Mais bien sûr, comme souligné en début d’article, ces promesses s’accompagnent de défis importants, à commencer par l’empreinte énergétique de l’IA elle-même. L’entraînement et l’utilisation de ces modèles nécessitent une puissance de calcul élevée, entraînant une consommation énergétique et des émissions de CO2 significatives. Par exemple, une requête sur ChatGPT consomme dix fois plus d'électricité qu'une recherche Google, selon l'Agence Internationale de l'Energie.
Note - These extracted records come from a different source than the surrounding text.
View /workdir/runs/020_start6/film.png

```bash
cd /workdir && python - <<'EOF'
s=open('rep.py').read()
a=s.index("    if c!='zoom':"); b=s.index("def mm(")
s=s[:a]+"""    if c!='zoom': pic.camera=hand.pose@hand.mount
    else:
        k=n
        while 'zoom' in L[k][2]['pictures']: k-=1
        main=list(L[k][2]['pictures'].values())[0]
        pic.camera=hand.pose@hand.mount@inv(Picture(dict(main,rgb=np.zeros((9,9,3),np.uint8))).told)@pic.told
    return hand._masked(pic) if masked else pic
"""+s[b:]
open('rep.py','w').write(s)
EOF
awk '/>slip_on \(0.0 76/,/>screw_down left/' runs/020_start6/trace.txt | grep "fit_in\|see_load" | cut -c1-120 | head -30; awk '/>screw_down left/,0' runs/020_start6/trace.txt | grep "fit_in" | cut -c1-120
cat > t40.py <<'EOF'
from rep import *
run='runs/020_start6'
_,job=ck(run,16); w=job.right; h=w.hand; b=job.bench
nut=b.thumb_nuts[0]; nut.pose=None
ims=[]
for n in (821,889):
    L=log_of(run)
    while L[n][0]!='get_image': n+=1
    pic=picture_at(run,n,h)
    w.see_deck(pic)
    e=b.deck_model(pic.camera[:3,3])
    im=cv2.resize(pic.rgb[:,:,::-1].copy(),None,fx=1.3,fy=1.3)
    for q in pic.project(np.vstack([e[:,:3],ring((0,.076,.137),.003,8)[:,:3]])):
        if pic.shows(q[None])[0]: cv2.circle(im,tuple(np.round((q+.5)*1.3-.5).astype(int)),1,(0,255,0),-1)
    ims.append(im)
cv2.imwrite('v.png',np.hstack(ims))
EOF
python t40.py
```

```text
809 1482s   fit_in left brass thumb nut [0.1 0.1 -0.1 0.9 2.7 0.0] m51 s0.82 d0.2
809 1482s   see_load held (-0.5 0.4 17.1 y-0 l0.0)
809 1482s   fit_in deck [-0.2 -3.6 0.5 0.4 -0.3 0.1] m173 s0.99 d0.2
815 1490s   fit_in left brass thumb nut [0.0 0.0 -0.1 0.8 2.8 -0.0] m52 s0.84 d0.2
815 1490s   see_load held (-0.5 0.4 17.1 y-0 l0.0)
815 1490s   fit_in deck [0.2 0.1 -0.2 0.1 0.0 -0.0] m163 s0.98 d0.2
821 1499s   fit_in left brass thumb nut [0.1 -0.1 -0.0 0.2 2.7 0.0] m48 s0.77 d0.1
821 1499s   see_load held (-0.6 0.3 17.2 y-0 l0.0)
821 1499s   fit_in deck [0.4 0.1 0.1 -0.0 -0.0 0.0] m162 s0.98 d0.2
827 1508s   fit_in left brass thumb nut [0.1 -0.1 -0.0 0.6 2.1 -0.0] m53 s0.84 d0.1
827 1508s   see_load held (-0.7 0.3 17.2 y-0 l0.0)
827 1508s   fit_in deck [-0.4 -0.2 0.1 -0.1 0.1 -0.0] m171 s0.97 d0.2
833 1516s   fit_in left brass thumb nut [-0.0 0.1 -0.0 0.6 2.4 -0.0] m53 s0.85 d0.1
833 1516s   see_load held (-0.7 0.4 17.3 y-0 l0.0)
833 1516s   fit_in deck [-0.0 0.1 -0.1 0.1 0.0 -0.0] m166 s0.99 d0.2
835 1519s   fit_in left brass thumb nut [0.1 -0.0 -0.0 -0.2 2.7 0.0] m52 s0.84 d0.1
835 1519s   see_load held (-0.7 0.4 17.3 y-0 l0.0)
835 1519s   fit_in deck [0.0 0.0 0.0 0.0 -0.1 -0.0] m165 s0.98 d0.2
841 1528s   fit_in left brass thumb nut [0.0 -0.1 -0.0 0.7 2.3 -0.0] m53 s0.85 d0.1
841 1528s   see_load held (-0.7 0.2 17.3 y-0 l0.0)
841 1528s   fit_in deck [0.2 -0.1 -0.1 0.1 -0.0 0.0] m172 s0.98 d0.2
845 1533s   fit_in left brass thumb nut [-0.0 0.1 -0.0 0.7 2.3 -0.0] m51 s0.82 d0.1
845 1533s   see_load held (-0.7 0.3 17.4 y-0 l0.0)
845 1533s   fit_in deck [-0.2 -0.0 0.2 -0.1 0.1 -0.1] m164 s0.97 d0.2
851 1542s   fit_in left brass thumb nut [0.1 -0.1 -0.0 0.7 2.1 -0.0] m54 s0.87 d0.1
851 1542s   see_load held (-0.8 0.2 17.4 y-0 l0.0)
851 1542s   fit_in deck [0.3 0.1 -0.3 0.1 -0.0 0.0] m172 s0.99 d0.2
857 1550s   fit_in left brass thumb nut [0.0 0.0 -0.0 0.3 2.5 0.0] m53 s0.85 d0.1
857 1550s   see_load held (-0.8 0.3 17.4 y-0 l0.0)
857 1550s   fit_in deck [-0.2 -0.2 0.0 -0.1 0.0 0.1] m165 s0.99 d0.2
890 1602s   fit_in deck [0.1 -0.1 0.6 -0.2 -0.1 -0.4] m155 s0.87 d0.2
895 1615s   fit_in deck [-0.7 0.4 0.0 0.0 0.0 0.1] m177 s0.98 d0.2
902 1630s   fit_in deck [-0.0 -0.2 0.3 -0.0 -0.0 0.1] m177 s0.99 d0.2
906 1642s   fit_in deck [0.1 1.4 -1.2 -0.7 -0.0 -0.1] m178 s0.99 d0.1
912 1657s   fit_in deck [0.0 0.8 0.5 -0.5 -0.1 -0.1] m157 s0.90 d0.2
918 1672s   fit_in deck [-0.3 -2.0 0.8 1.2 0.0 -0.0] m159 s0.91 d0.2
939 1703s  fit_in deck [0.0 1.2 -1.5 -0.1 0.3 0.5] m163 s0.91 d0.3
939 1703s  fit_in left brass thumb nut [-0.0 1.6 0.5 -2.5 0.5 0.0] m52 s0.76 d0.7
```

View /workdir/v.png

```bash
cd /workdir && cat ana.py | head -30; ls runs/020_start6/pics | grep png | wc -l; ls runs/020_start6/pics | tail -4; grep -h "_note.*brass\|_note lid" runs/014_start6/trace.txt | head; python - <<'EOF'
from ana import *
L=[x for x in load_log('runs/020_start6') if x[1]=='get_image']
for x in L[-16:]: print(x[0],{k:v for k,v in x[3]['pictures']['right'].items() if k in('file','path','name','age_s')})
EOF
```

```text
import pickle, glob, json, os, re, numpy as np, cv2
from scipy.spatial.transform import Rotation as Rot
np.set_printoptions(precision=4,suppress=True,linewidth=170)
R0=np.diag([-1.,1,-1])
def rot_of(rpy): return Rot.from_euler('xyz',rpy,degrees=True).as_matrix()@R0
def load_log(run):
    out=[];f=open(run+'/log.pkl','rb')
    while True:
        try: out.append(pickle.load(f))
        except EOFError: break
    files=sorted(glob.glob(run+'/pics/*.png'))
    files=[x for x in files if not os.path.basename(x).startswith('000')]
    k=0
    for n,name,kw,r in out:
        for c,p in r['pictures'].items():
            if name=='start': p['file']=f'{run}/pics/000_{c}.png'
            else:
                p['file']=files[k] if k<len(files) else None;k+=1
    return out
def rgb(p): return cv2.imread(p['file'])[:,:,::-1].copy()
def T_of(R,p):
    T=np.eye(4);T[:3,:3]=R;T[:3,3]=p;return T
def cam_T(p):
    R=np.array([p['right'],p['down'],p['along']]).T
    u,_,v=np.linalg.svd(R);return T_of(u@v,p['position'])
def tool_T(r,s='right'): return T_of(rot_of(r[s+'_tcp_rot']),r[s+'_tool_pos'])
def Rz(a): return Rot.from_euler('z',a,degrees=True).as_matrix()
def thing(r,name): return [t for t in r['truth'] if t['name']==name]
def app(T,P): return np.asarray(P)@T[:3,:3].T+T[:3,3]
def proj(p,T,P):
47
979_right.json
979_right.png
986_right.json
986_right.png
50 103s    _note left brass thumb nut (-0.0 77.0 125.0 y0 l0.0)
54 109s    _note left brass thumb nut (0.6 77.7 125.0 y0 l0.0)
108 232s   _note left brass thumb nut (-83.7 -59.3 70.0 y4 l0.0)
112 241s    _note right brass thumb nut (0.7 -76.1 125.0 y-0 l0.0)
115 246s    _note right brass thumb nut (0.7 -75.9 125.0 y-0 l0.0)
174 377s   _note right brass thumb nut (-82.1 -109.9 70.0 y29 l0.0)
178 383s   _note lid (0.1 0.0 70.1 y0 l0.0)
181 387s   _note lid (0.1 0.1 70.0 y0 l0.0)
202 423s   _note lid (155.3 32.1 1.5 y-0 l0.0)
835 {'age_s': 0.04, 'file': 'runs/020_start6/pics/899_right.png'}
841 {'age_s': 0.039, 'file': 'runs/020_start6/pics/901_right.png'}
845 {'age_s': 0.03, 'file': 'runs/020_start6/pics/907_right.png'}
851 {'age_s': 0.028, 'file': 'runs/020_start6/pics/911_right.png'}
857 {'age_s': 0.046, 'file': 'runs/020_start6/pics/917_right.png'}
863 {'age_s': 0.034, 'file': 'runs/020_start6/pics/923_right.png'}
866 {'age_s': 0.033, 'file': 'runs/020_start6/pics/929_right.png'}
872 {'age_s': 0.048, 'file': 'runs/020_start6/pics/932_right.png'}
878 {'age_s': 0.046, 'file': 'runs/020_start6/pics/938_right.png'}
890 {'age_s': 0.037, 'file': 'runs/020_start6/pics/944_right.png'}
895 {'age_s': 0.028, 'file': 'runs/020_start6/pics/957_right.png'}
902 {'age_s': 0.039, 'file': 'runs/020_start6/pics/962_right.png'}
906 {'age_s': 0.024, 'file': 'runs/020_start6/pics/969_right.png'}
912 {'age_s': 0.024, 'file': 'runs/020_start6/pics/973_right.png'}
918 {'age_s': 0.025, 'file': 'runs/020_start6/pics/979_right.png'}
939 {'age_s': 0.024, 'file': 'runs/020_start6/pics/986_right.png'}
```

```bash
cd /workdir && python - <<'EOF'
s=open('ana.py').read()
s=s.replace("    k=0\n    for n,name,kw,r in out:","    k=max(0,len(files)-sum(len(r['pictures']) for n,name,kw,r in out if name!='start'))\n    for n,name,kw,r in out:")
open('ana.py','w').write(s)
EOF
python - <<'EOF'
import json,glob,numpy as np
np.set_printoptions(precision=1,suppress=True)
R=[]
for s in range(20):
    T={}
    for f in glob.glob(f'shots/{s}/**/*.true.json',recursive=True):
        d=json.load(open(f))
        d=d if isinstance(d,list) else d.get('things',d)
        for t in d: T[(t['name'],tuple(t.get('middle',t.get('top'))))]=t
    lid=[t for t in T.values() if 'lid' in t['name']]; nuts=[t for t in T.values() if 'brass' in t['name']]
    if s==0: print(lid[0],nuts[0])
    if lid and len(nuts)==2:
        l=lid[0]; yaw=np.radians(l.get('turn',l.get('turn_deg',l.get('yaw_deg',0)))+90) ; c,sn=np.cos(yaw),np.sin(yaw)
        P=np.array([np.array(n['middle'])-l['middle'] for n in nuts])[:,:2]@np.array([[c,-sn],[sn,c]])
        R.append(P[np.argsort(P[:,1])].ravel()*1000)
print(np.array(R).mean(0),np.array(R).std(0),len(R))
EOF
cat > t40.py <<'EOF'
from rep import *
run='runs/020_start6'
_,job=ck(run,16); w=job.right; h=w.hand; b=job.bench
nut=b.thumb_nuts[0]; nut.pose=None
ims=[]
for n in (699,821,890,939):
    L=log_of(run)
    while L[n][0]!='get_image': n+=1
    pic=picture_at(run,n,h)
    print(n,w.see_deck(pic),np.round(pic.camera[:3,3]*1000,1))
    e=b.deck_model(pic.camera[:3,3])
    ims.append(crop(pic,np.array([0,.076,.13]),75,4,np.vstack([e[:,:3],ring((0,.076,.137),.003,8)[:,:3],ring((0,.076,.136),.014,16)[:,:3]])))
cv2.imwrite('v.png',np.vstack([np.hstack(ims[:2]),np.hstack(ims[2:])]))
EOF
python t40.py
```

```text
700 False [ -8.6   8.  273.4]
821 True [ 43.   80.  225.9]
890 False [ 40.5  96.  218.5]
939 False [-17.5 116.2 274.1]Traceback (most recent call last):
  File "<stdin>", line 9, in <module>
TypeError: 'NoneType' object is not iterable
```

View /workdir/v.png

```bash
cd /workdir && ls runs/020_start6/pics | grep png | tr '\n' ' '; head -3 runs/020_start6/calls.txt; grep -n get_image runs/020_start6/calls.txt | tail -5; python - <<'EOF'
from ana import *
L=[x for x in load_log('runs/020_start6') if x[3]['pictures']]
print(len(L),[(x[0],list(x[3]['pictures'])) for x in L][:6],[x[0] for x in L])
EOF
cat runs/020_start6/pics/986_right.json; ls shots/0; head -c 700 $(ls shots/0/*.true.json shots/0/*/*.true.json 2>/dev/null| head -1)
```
Cet impact soulève le risque d’un effet rebond, où les gains d’efficacité énergétique seraient compensés par une hausse de la demande. Ainsi, rendre l’IA plus éco-responsable semble indispensable pour préserver ses avantages potentiels face à ses impacts environnementaux. Cependant, il est aussi important de contextualiser ces enjeux : si son usage permet de réduire de 40% l’énergie nécessaire au refroidissement de certains datacenters de Google, des applications comme la génération de contenus pour les réseaux sociaux ou de publicités personnalisées, sont eux plus discutables. En ce sens, une analyse éco-responsable offrirait une opportunité de recentrer l’IA sur des usages stratégiques et durables.
Globalement, la transition énergétique en cours transforme notre paysage électrique. Dans un tel contexte, il est important d’apprendre à consommer de manière plus intelligente et optimiser nos ressources. C’est ici que les promesses de l’IA prennent toute leur importance. Bien que l’IA ne soit pas une solution miracle, elle apporte un souffle nouveau avec une analyse « datafactuelle », permettant une remise en question nécessaire pour penser les systèmes énergétiques de demain.